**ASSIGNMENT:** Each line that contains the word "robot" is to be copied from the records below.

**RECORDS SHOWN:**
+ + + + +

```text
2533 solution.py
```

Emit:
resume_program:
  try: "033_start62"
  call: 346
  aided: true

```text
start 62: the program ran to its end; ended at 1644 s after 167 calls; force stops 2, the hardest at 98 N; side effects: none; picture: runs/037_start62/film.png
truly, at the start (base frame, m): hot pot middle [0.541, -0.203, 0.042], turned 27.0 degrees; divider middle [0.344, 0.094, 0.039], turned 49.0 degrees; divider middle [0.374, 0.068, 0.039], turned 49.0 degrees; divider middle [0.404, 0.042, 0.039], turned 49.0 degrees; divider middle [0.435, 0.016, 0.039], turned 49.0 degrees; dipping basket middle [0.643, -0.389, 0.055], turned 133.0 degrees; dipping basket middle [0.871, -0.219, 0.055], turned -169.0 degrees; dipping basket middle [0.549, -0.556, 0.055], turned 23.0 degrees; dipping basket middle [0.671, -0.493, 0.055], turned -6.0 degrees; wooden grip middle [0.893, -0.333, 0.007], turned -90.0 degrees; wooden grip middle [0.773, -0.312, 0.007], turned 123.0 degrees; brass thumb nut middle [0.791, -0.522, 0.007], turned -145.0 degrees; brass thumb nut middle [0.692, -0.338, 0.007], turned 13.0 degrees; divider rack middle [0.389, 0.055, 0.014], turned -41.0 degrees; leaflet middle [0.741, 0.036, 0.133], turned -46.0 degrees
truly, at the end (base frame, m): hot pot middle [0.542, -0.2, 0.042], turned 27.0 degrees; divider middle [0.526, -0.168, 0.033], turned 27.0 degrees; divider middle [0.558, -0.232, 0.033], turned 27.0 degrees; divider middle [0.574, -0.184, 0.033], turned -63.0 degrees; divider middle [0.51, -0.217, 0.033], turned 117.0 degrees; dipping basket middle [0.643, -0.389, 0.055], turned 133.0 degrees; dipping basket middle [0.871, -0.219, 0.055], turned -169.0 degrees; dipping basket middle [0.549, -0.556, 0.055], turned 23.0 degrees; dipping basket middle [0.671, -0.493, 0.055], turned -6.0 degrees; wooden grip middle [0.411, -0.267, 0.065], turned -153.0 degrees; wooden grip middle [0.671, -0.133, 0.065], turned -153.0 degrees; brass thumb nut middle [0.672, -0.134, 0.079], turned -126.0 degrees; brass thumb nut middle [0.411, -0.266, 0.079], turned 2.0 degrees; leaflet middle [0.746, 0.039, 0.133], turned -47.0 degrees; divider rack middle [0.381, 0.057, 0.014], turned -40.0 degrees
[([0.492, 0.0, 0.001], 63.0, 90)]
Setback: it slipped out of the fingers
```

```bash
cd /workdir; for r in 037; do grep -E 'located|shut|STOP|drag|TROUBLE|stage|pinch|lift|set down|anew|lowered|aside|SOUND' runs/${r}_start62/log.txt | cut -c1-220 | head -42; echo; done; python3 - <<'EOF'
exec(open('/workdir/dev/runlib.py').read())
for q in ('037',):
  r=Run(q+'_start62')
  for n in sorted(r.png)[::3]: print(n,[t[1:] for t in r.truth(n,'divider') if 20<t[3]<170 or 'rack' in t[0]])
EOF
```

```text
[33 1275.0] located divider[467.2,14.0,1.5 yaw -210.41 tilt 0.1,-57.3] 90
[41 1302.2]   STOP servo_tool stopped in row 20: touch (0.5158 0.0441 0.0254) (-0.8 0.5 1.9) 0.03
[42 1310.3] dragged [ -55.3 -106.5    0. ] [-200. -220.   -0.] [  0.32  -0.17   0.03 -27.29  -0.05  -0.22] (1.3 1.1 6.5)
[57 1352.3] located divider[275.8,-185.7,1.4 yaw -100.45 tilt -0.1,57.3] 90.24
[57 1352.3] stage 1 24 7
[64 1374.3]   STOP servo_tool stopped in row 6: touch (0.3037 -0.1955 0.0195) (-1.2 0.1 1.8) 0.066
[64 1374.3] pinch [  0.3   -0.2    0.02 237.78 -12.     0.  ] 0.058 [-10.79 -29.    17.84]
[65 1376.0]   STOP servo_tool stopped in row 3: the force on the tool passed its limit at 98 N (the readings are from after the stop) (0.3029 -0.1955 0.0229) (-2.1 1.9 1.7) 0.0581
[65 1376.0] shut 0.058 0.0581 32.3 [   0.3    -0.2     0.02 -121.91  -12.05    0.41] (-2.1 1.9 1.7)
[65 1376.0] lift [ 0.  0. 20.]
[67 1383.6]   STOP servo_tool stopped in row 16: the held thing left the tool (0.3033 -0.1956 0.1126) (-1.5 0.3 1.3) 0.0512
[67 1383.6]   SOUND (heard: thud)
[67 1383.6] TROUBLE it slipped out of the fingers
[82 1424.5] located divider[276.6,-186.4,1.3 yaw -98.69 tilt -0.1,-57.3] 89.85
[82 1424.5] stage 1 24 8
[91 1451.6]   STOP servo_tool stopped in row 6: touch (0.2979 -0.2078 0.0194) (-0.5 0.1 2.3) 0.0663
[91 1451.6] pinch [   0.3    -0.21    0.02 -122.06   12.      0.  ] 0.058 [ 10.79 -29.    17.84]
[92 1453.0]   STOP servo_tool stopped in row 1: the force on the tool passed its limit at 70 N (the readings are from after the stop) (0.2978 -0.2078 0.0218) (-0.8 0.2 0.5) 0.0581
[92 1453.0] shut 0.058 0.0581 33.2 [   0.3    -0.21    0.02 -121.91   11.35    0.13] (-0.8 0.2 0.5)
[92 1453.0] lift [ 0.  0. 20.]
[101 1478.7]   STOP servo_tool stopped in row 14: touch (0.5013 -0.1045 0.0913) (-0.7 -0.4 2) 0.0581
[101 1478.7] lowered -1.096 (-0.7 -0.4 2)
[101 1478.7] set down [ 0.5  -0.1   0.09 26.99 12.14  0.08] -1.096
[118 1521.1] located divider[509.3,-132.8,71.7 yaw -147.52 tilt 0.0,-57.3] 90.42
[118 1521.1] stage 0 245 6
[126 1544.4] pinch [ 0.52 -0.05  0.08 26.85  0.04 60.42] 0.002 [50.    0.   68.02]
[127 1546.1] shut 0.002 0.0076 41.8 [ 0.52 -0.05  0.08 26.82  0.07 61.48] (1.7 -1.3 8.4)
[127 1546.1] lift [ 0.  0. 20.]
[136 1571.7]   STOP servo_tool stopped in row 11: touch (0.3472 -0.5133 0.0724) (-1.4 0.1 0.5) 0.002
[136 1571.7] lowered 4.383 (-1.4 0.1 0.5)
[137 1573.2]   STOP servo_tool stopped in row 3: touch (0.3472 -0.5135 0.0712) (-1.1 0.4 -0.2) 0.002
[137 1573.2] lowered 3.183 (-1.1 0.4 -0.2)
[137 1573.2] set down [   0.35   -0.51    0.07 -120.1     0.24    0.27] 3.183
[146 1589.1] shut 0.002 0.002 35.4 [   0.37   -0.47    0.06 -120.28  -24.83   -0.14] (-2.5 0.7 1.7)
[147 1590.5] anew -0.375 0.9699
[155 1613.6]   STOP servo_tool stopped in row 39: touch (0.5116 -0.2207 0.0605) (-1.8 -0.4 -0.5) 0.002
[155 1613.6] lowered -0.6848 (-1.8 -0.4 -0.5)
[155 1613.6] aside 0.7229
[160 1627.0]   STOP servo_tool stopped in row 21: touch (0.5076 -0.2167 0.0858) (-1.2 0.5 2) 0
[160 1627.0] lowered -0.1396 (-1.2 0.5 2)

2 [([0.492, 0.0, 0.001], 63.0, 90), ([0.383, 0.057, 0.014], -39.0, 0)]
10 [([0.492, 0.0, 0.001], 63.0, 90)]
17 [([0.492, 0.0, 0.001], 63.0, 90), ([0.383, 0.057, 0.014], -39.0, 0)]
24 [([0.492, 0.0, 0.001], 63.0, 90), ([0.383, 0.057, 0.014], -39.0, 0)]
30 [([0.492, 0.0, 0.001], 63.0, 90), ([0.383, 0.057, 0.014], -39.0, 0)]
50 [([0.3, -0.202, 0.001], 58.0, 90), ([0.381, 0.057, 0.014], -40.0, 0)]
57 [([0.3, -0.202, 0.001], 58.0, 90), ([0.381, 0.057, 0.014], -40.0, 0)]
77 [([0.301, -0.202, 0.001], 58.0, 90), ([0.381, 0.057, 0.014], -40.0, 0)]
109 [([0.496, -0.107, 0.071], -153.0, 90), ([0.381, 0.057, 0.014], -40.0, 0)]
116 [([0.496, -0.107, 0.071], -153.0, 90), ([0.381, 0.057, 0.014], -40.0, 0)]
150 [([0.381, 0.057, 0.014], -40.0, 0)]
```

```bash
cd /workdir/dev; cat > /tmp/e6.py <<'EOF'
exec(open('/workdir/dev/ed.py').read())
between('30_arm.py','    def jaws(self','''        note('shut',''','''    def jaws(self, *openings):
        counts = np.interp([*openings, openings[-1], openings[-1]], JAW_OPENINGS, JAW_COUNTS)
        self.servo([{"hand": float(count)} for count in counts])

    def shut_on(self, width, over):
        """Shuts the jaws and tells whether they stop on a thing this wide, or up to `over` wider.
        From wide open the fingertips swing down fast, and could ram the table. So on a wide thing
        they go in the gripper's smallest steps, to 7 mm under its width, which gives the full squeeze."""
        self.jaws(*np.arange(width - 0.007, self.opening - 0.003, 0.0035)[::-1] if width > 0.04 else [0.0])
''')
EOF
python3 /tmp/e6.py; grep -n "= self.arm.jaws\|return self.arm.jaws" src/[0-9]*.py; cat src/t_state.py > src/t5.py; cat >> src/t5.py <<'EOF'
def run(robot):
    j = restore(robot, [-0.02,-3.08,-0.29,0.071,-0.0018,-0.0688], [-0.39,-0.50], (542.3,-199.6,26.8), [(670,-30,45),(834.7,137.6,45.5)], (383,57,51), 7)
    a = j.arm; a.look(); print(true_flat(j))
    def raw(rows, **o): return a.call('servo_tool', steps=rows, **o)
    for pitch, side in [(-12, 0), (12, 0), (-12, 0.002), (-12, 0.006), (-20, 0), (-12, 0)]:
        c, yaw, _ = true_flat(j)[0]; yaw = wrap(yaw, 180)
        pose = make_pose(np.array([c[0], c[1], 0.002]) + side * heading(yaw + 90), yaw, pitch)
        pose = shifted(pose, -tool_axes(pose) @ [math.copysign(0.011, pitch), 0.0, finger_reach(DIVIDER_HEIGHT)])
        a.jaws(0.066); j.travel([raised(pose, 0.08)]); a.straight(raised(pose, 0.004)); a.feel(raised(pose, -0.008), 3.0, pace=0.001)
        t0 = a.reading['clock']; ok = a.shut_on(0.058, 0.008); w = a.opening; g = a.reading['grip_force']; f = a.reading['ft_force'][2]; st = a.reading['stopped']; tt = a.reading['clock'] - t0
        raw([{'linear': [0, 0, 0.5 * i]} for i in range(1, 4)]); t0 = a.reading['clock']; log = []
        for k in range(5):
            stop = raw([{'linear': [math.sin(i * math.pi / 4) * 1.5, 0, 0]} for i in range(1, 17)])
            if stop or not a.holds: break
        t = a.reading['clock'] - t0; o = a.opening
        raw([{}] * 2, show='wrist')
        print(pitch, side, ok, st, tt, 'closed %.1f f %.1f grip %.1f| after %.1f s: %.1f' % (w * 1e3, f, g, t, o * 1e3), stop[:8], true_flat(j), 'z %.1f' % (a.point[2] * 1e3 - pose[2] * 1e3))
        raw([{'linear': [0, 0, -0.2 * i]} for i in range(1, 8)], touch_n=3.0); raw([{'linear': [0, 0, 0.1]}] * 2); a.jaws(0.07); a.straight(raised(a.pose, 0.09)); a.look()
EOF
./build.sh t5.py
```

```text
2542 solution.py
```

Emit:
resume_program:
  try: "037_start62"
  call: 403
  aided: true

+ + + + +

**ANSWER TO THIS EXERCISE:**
def run(robot):
    j = restore(robot, [-0.02,-3.08,-0.29,0.071,-0.0018,-0.0688], [-0.39,-0.50], (542.3,-199.6,26.8), [(670,-30,45),(834.7,137.6,45.5)], (383,57,51), 7)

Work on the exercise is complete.